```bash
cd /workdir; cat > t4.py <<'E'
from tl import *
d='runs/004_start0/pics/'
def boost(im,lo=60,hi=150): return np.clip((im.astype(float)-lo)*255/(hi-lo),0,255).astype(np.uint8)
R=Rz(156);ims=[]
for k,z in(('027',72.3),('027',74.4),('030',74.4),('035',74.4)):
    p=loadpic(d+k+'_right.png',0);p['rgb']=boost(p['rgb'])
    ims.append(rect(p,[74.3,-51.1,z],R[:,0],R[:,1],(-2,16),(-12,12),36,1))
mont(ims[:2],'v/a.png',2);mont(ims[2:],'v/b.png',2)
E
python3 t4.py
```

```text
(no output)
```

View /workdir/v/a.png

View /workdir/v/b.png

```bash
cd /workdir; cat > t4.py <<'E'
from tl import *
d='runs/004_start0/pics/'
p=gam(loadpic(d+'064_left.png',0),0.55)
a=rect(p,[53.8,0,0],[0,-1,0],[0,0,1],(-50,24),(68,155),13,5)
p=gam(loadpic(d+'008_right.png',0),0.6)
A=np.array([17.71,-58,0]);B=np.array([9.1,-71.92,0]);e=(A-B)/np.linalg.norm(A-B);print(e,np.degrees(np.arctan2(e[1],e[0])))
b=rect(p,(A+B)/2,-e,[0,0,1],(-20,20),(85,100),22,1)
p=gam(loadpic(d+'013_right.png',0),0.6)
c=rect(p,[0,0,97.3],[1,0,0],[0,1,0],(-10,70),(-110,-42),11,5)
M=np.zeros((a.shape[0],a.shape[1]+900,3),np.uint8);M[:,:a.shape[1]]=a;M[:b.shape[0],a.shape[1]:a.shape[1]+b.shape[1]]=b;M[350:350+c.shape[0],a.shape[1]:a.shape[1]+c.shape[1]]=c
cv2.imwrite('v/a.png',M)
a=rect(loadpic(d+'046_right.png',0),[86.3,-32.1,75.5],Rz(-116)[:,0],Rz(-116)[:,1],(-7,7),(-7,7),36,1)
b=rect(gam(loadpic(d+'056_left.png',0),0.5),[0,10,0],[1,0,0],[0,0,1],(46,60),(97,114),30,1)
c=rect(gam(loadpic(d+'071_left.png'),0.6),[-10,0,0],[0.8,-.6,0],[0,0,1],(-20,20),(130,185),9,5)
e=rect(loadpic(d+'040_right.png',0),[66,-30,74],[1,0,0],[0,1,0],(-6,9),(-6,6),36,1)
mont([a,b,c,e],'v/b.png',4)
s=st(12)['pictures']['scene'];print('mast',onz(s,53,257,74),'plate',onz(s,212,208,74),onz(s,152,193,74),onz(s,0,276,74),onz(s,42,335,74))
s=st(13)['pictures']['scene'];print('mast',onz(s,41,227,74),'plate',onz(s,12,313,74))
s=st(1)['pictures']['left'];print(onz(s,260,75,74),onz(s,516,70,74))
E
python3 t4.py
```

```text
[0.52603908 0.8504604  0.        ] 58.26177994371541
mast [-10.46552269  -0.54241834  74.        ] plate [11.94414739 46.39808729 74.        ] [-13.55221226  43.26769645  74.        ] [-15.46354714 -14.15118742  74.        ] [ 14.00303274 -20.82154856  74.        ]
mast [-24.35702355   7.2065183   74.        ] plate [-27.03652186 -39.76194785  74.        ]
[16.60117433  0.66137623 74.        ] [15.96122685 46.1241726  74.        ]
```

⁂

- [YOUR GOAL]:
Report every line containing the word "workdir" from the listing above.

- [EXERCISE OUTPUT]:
cd /workdir; cat > t4.py <<'E'
View /workdir/v/a.png
View /workdir/v/b.png
cd /workdir; cat > t4.py <<'E'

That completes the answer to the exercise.